Рогожин только сделал молча рукою выразительный жест, как будто драл кого-то за волосы.
Бабушка молчала: она была поражена тем, что слышала, и тем, что теперь ей представлялось возможным далее в этом же возмутительном роде.
«Я не дам разорить мужиков, — думала она, — нет; я сейчас же поеду назад в Петербург… я встречу государя, брошусь ему в ноги и скажу все… он добр — он рассудит…»
Но через минуту она думала:
«Против кого же я пойду? против родной дочери, против зятя?
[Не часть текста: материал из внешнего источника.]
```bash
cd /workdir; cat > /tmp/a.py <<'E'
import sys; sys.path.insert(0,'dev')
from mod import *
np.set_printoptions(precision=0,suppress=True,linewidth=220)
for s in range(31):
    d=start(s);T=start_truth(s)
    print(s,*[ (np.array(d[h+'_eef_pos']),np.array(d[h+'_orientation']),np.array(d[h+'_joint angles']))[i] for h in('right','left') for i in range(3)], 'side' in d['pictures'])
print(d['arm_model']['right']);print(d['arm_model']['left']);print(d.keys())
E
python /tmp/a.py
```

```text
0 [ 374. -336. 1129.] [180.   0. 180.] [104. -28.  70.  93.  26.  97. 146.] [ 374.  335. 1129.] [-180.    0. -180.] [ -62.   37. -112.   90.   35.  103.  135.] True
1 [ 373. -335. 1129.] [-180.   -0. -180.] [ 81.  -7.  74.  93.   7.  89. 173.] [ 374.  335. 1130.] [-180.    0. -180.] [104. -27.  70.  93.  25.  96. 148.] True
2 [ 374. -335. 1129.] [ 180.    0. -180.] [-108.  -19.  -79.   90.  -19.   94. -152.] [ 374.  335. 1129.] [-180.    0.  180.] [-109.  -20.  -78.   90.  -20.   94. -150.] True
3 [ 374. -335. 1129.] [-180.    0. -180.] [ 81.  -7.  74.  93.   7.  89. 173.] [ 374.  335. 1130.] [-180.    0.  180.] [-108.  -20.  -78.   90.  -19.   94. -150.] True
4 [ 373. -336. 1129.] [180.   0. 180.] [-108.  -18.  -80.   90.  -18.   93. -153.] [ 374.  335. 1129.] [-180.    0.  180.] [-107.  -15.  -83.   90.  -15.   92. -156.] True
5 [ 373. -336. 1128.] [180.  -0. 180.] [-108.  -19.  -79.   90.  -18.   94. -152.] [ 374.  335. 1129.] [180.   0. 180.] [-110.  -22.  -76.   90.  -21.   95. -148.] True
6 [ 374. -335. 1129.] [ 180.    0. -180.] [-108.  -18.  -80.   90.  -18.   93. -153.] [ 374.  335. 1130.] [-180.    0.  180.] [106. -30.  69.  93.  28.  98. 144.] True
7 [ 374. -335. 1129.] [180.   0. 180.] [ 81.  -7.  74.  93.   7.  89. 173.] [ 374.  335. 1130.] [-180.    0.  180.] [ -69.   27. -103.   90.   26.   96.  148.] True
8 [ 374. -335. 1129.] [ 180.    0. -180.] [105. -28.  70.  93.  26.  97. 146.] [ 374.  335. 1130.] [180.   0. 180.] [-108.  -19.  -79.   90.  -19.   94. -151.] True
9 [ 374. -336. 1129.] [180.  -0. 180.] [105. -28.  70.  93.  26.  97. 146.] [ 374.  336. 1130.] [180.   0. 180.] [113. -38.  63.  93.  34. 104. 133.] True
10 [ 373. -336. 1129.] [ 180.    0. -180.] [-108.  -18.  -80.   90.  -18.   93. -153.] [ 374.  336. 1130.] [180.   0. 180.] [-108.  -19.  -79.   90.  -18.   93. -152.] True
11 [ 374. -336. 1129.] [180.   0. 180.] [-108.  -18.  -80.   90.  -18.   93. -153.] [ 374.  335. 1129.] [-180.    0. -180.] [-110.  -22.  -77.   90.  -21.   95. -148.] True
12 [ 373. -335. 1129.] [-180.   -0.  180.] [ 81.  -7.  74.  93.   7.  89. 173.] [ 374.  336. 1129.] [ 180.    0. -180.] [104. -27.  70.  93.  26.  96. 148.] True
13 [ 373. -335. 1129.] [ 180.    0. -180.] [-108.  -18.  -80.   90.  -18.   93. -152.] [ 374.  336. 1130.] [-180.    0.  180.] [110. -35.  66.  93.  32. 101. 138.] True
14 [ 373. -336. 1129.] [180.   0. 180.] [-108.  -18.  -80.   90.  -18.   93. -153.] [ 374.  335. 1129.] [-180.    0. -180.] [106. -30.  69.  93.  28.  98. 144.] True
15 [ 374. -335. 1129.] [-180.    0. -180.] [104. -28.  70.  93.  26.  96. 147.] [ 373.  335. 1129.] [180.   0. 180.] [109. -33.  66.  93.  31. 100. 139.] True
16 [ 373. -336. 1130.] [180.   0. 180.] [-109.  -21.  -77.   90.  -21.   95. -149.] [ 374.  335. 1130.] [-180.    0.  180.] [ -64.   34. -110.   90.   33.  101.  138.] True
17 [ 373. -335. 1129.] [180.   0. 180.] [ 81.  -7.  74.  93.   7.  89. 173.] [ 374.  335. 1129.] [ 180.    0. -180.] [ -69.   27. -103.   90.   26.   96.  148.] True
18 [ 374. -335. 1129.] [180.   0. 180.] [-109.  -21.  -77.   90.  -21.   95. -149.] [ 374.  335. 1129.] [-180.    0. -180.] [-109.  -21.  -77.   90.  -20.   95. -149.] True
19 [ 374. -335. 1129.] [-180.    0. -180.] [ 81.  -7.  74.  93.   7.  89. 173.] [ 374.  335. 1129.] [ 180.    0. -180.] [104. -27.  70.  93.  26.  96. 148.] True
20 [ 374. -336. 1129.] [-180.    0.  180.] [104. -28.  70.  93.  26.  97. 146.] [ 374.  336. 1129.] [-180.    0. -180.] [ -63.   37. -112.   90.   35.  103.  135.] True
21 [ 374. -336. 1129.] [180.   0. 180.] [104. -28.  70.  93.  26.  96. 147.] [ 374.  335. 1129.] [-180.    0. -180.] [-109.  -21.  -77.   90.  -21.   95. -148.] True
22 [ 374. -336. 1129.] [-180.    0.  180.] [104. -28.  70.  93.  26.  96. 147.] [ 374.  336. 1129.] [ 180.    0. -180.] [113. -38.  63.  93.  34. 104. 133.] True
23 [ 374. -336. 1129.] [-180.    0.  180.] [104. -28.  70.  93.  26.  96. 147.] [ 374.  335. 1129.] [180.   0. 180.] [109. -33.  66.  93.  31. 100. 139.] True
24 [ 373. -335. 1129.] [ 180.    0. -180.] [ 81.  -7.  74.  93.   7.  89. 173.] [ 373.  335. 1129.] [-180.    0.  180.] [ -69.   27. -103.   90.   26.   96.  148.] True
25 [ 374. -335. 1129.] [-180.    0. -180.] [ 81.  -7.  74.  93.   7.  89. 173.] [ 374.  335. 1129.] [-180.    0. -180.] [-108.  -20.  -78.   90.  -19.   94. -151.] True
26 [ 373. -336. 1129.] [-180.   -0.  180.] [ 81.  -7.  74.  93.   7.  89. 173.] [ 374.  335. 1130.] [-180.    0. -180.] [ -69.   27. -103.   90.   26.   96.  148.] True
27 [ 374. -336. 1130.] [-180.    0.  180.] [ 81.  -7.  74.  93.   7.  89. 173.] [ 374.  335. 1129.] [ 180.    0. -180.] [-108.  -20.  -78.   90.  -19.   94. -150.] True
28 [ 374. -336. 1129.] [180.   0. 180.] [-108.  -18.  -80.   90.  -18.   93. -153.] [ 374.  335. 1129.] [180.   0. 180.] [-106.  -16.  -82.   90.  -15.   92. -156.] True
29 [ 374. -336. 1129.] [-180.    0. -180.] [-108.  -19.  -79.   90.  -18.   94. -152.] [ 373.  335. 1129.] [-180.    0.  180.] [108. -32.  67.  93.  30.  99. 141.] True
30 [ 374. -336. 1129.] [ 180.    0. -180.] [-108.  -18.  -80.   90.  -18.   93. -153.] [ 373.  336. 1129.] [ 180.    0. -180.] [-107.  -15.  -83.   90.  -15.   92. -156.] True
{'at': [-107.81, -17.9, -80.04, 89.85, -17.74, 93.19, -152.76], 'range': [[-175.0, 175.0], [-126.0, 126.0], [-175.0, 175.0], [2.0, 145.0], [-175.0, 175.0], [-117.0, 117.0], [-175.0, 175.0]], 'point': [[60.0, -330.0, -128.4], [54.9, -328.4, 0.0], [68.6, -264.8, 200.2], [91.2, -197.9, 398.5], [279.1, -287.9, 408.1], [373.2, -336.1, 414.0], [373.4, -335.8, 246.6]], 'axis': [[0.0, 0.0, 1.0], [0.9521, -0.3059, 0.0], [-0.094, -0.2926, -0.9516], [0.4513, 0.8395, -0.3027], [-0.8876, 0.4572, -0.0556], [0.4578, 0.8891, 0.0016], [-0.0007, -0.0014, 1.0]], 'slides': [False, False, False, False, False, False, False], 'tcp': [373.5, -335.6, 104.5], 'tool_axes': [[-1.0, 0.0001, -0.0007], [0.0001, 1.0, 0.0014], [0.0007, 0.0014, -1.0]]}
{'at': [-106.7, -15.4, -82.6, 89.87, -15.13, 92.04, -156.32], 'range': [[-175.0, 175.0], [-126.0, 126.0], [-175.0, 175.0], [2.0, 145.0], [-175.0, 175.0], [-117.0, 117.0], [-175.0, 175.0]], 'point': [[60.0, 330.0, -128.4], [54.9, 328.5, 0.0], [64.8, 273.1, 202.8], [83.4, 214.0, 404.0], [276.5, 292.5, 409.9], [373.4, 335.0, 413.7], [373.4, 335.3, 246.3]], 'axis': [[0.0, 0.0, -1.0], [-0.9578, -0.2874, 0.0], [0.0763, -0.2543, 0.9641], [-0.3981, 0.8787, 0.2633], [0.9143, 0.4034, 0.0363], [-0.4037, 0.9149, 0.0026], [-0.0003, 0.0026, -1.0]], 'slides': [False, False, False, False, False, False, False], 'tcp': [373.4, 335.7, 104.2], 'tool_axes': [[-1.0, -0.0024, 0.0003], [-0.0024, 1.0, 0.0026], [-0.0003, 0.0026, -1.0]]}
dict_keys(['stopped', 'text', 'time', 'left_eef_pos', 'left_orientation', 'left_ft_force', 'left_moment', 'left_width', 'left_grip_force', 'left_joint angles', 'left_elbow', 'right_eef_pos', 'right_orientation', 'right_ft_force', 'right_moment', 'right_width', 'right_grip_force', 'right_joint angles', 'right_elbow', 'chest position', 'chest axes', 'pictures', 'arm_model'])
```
Нет; это не то: за свою вину я отдам крестьянам все свое, чего их добро стоило… У меня после этого
Бабушка закрыла обеими руками запылавшее от этой мысли лицо и не заметила, что ее экипаж не едет, а у открытой дверцы с фуражкою в руках стоит Патрикей.
— Что такое? — спросила она.
— Червев-с.
— Где он?
— Извольте смотреть вон туда, влево, за реку.
Бабушка оглянула местность: впереди за горою виднелись кресты курских церквей, а влеве плыла сонная Тускарь, и правый берег ее, заросший мелкою ивой, тонул в редком молочном тумане.
— Никого не вижу, — проговорила, приставляя к глазу лорнетку, княгиня.
— Извольте смотреть… две ракиты… за ракитами куст, за кустом тихая заводь, и стоит цапля.
— Цаплю вижу.
— Против нее, на земле, сидит человек.
— Это
— Это Мефодий Мироныч!
— О, как он мне дорог в эту минуту! — воскликнула бабушка
— Да; это сам он и есть, — подтвердил Дон-Кихот, — он сюда ходит читать. А я вам про него забыл сказать: я открыл, что он хорошего рода, я читал рукопись: житие святой боярыни Ульяны Ольшанской*,— Червевы их рода…
— Ах, оставь ты мне теперь про все роды… Патрикей, нет ли здесь лодки, чтоб к нему переехать?
— Вон дощаник под берегом: худой, чай, только.
— Все равно какой он: Тускарь не море, — ответила бабушка и, толкнув ногой дверцу, легко спрыгнула из кареты.
Через минуту ветхий дощаник, на котором стояли княгиня, ее оба сына, Дон-Кихот и Gigot, тяжело зашуршал плоским дном по траве и, сдвинувшись дальше, тихо поплыл по тихой и мутной воде сонной Тускари.
С половины реки серая фигура обозначилась яснее: теперь и близорукому было видно, что это сидел человек, а на коленях его лежала книга, которую он читал с таким вниманием, что не слыхал, как поднявшаяся при приближении дощаника цапля пролетела почти над самою его головою.
Лодка пристала у берега, — бабушка стала выходить.
— Смотрите ему прежде всего в глаза, — шептал ей Рогожин, — удивительные глаза… чисты, точно сейчас снегом вытерты.
— Хорошо, — отвечала княгиня и, велев всем остаться у лодки, пошла одна к Червеву.
Червев был пожилой человек простонародного русского типа: большой, сильный и крепкого сложения, но с очень благопристойными, как тогда говорили о Сперанском, — «врожденными манерами». Он действительно имел чистые, «точно снегом вытертые глаза» и мягкий голос, в котором звучали чистота и прямодушие.
Когда близ него раздались шаги подходивших, он поднял лицо от книги и, всмотрясь в приближающуюся к нему княгиню, привстал и сказал:
— Княгиня Протозанова?
— Я, — отвечала бабушка.
— Вы меня узнали?
— Да.
— Почему?
— Не знаю.
— Ну, будем знакомы и…
Княгиня, оживляясь, добавила:
— И постараемся быть друзьями.
Она сжала руки Червева, и тот отвечал ей пожатием, но не сказал ей ни слова.
Она это заметила и осудила себя за то, что была слишком скора и поспешна.
— Я вас буду просить: сядьте в мой экипаж и доедем до Курска.
— Я предпочитаю ходить пешком, — ответил с улыбкой Червев. — Я пойду полем, и пока вы доедете — я уже буду там.
Княгиня не настаивала и опять переправилась через Тускарь; села в дормез и поехала к Курску.